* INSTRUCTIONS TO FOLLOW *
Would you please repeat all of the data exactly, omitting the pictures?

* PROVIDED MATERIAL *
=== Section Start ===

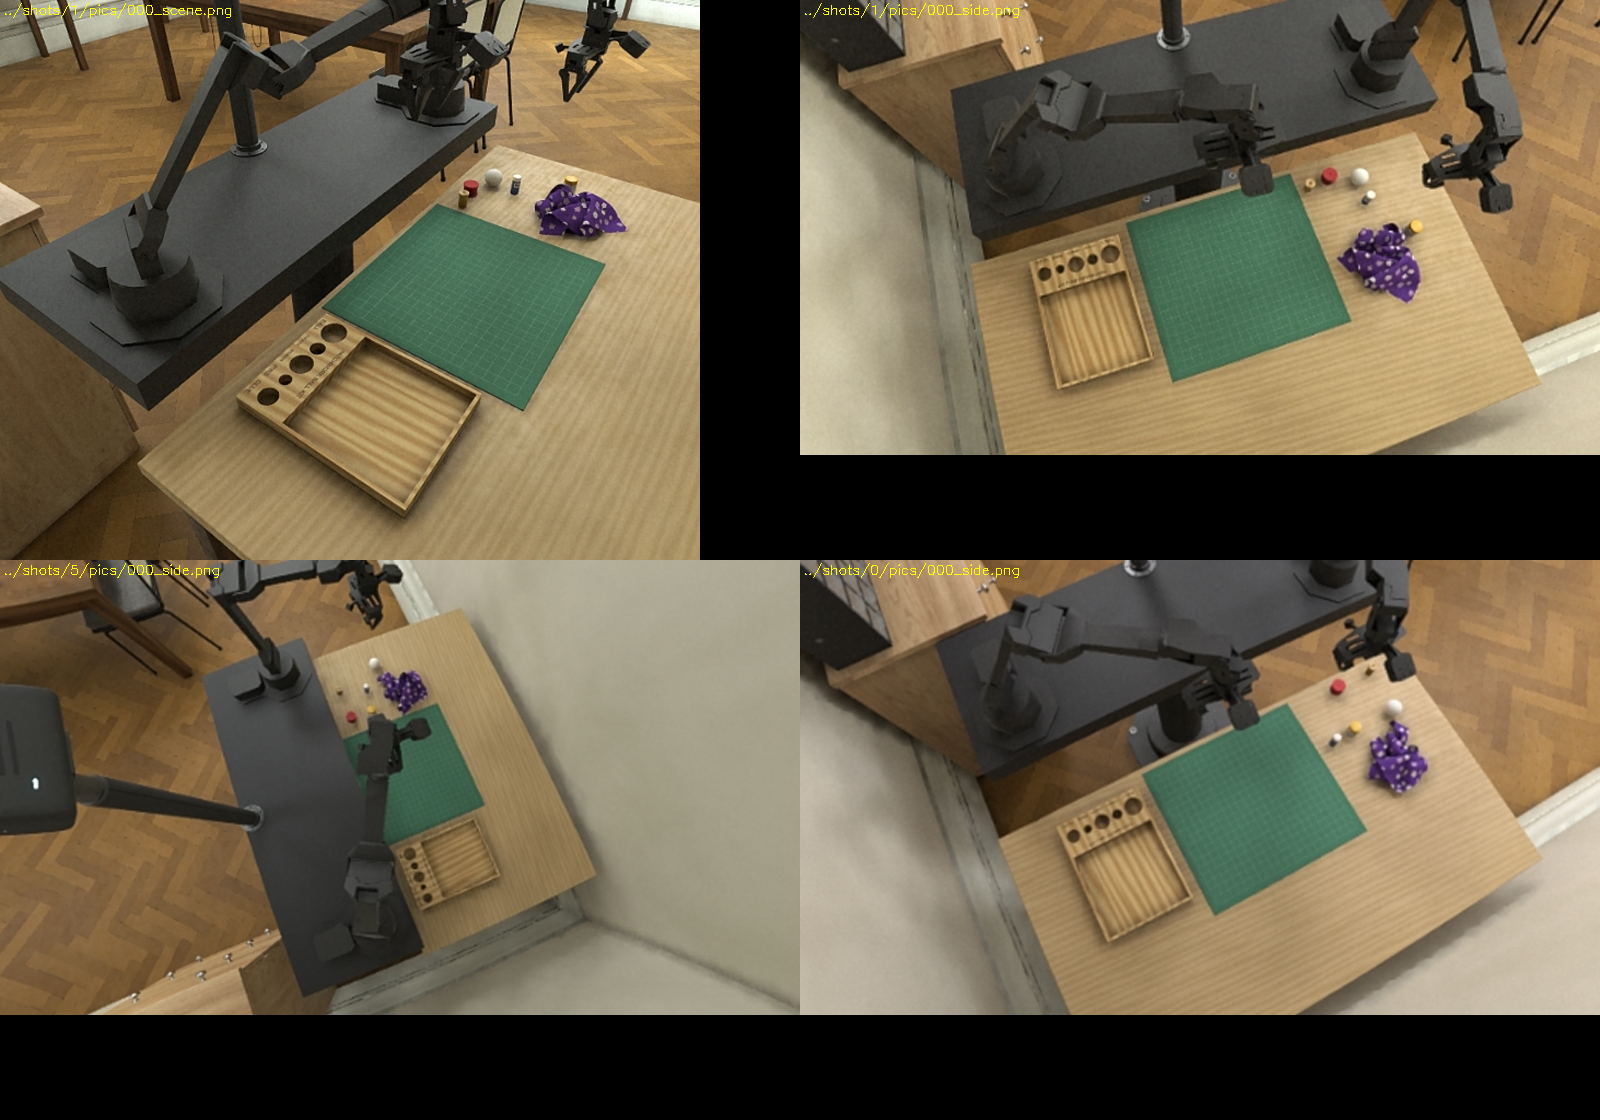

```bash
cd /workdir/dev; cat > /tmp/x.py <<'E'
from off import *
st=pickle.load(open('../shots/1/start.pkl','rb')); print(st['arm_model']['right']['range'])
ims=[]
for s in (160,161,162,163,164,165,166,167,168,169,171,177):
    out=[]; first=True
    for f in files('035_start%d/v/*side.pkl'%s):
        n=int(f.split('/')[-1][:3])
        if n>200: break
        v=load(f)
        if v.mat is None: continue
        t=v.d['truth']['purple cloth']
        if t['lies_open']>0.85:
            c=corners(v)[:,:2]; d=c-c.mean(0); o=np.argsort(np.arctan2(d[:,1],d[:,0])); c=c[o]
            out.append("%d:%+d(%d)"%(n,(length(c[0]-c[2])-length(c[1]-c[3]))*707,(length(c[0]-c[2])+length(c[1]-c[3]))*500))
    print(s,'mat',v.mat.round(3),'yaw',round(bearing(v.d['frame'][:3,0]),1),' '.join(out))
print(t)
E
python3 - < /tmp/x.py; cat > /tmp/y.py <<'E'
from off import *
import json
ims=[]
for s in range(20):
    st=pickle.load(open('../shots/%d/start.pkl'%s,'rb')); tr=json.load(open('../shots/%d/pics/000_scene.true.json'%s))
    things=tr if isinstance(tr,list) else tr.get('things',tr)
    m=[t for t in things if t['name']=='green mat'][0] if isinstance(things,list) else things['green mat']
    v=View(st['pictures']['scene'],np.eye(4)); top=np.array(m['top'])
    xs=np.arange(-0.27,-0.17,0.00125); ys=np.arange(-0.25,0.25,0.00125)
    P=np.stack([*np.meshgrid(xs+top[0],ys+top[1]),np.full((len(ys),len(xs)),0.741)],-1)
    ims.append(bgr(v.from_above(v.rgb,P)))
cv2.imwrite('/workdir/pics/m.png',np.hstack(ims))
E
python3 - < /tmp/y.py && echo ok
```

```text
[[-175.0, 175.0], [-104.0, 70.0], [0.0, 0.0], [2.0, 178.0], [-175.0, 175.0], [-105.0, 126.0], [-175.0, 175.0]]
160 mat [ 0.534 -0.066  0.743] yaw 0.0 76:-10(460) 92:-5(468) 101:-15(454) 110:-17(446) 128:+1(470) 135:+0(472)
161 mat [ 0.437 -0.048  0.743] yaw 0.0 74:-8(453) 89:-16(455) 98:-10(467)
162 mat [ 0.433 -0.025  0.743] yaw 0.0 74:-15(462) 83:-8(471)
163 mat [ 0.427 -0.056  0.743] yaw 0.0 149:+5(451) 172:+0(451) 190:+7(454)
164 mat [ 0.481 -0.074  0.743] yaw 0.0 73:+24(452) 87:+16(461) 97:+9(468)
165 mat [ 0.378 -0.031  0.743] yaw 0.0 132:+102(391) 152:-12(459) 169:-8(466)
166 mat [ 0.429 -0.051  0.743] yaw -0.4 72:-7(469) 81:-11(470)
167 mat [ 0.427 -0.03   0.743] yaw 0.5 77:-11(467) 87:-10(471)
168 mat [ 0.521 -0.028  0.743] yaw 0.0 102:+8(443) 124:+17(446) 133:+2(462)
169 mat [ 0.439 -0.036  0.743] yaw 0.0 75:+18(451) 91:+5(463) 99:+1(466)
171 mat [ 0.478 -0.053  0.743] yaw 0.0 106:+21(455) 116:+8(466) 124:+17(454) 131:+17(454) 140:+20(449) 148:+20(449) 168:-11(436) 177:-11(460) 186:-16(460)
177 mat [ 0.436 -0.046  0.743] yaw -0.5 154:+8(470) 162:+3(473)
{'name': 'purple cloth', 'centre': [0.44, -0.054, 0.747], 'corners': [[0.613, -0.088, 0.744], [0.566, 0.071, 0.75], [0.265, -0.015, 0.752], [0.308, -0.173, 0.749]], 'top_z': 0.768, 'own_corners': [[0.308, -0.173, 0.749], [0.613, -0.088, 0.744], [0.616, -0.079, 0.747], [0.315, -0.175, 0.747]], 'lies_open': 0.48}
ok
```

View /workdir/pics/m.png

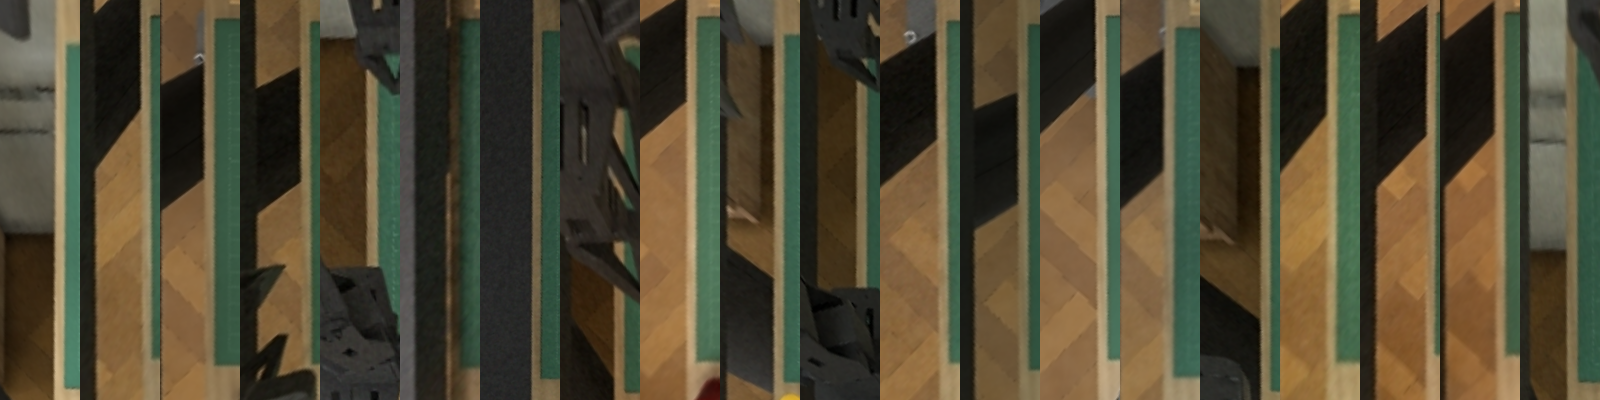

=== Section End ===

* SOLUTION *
```bash
cd /workdir/dev; cat > /tmp/x.py <<'E'
from off import *
st=pickle.load(open('../shots/1/start.pkl','rb')); print(st['arm_model']['right']['range'])
ims=[]
for s in (160,161,162,163,164,165,166,167,168,169,171,177):
    out=[]; first=True
    for f in files('035_start%d/v/*side.pkl'%s):
        n=int(f.split('/')[-1][:3])
        if n>200: break
        v=load(f)
        if v.mat is None: continue
        t=v.d['truth']['purple cloth']
        if t['lies_open']>0.85:
            c=corners(v)[:,:2]; d=c-c.mean(0); o=np.argsort(np.arctan2(d[:,1],d[:,0])); c=c[o]
            out.append("%d:%+d(%d)"%(n,(length(c[0]-c[2])-length(c[1]-c[3]))*707,(length(c[0]-c[2])+length(c[1]-c[3]))*500))
    print(s,'mat',v.mat.round(3),'yaw',round(bearing(v.d['frame'][:3,0]),1),' '.join(out))
print(t)
E
python3 - < /tmp/x.py; cat > /tmp/y.py <<'E'
from off import *
import json
ims=[]
for s in range(20):
    st=pickle.load(open('../shots/%d/start.pkl'%s,'rb')); tr=json.load(open('../shots/%d/pics/000_scene.true.json'%s))
    things=tr if isinstance(tr,list) else tr.get('things',tr)
    m=[t for t in things if t['name']=='green mat'][0] if isinstance(things,list) else things['green mat']
    v=View(st['pictures']['scene'],np.eye(4)); top=np.array(m['top'])
    xs=np.arange(-0.27,-0.17,0.00125); ys=np.arange(-0.25,0.25,0.00125)
    P=np.stack([*np.meshgrid(xs+top[0],ys+top[1]),np.full((len(ys),len(xs)),0.741)],-1)
    ims.append(bgr(v.from_above(v.rgb,P)))
cv2.imwrite('/workdir/pics/m.png',np.hstack(ims))
E
python3 - < /tmp/y.py && echo ok
```

```text
[[-175.0, 175.0], [-104.0, 70.0], [0.0, 0.0], [2.0, 178.0], [-175.0, 175.0], [-105.0, 126.0], [-175.0, 175.0]]
160 mat [ 0.534 -0.066  0.743] yaw 0.0 76:-10(460) 92:-5(468) 101:-15(454) 110:-17(446) 128:+1(470) 135:+0(472)
161 mat [ 0.437 -0.048  0.743] yaw 0.0 74:-8(453) 89:-16(455) 98:-10(467)
162 mat [ 0.433 -0.025  0.743] yaw 0.0 74:-15(462) 83:-8(471)
163 mat [ 0.427 -0.056  0.743] yaw 0.0 149:+5(451) 172:+0(451) 190:+7(454)
164 mat [ 0.481 -0.074  0.743] yaw 0.0 73:+24(452) 87:+16(461) 97:+9(468)
165 mat [ 0.378 -0.031  0.743] yaw 0.0 132:+102(391) 152:-12(459) 169:-8(466)
166 mat [ 0.429 -0.051  0.743] yaw -0.4 72:-7(469) 81:-11(470)
167 mat [ 0.427 -0.03   0.743] yaw 0.5 77:-11(467) 87:-10(471)
168 mat [ 0.521 -0.028  0.743] yaw 0.0 102:+8(443) 124:+17(446) 133:+2(462)
169 mat [ 0.439 -0.036  0.743] yaw 0.0 75:+18(451) 91:+5(463) 99:+1(466)
171 mat [ 0.478 -0.053  0.743] yaw 0.0 106:+21(455) 116:+8(466) 124:+17(454) 131:+17(454) 140:+20(449) 148:+20(449) 168:-11(436) 177:-11(460) 186:-16(460)
177 mat [ 0.436 -0.046  0.743] yaw -0.5 154:+8(470) 162:+3(473)
{'name': 'purple cloth', 'centre': [0.44, -0.054, 0.747], 'corners': [[0.613, -0.088, 0.744], [0.566, 0.071, 0.75], [0.265, -0.015, 0.752], [0.308, -0.173, 0.749]], 'top_z': 0.768, 'own_corners': [[0.308, -0.173, 0.749], [0.613, -0.088, 0.744], [0.616, -0.079, 0.747], [0.315, -0.175, 0.747]], 'lies_open': 0.48}
ok
```

View /workdir/pics/m.png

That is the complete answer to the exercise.